Mr. Upton first appears in a book describing the accomplishments of various Upton family members. Upton was from Long Eaton in Derbyshire, born in 1849, son of William Judd Eaton, a well educated clerk with bachelors and masters degrees to his credit. Cecil too was educated at Oxford. But the great opening of America called Upton, and he emigrated in 1873. Somehow, he made his way to wilds of Florida and bought 40 acres from the State of Florida near Deland on January 4, 1876. Somewhere on his Florida trip, Upton became acquainted with Mason Dwight. Dwight and his family had been some of the very first settlers on Lake Worth, in fact building what could be considered the first true house on Lake Worth, with wood, windows and fixtures brought from Jacksonville, but with a palmetto thatched roof. Life was just too difficult, so Dwight had left his nephew in charge of the Lake Worth homestead while the family had moved further north.

In February of 1876, Dwight came south to check on the Lake Worth homestead and brought with him Cecil Upton. Charles Pierce, in his book Pioneer Life in South Florida, provides our first description of Upton:

Cecil Upton was as Mark Twain describes in one of his books “a remittance man” and although highly educated, was a very odd character. He was forever asking questions that no one could answer, He would suddenly smile when he asked a question in his tremendous voice, and the smile would as quickly vanish when you started to answer. His smile coming and going reminded one of the flashes of lightening in a black cloud. Their first night on the lake they spent at Charley Moore’s. Everyone had been asleep for an hour or more; all but Cecil Upton; he was thinking of the many strange things he had seen, but his thoughts were mostly about coconuts. Suddenly he shouted at the top of his tremendous voice, “Any money in coconuts?” Of course his booming tones awoke everyone in the house. Charlie Moore’s temper was up as he answered “Cut one open and see.”

Pierce then states that Upton bought some land at the land office in Gainesville on his way back to Louisiana, where he was teaching in a Black school.

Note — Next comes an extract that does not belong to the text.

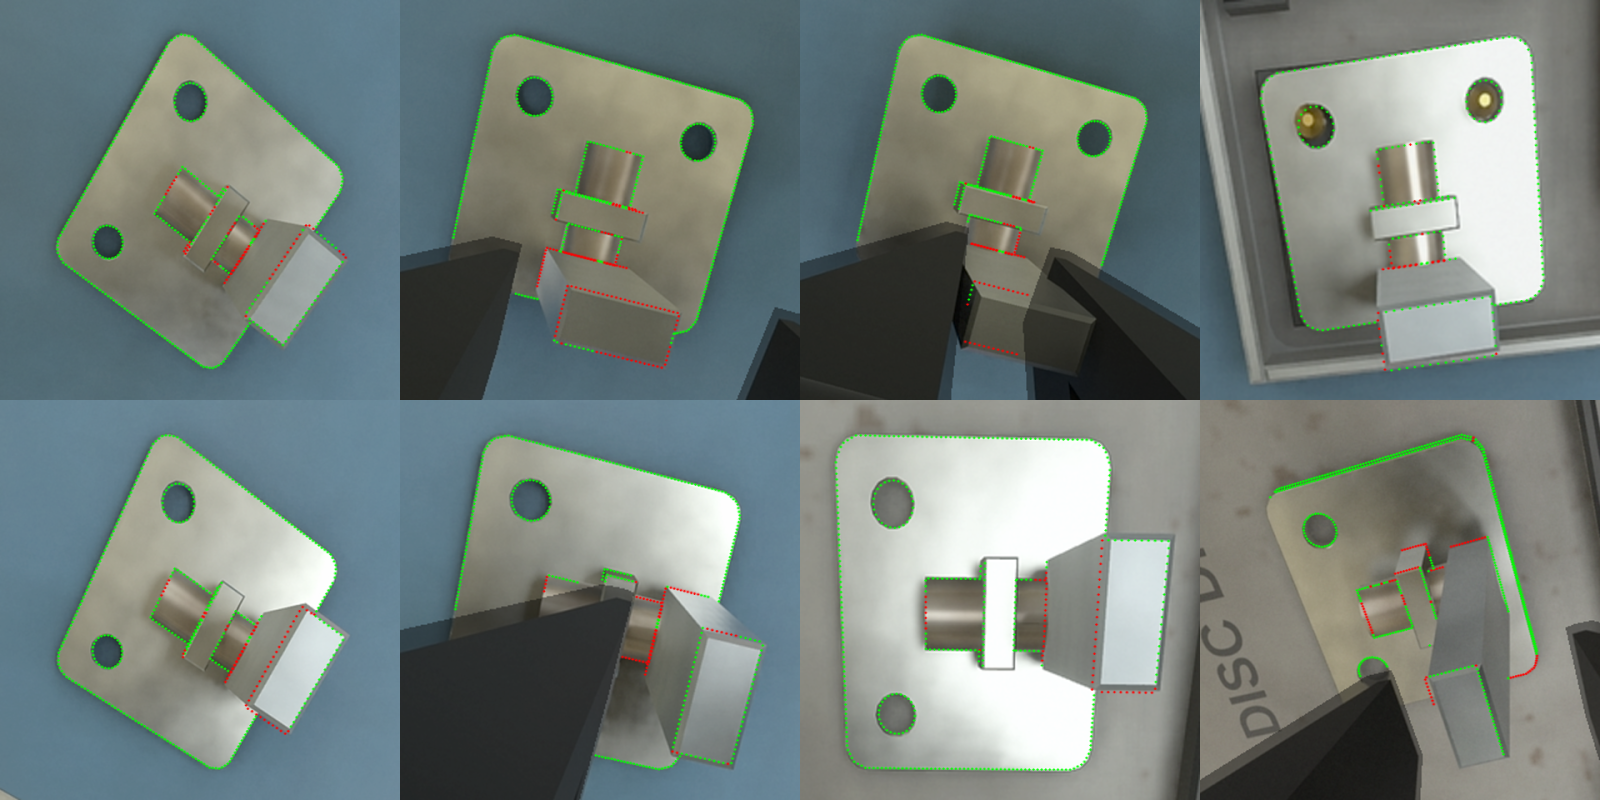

Upton did not buy any land at that time. He did buy 40 acres in 1880, 82 acres in 1881 and 90 acres in 1888, all located north of present day downtown Boynton along what would become the Federal highway and railroad, stretching to Lake Worth waterway (Intracoastal). He also appears on the 1880 Census as living in Louisiana,  a single man teaching school. So he sat on those 200 acres in Florida, paying the taxes and selling a few small parcels here and there.

Somewhere around 1910, Upton appears to have retired to Boynton to finally live on the land he had bought 30 years prior. When he first had the land, he had planted many tropical trees including coconuts, mango, bananas and pineapple. He was on the 1910 Census in Boynton, and listed his occupation as “farmer.” By 1920, his business interests were changing, and he purchased the original Scotia Plantation house owned by John Brown and opened “Upton’s Chicken Dinners.” It was only briefly open, and eventually became a “roadhouse” where liquor was sold during prohibition.

Upton increasingly became a recluse. Rumors began to circulate that Upton was very wealthy, receiving regular payments from his rich sister in England.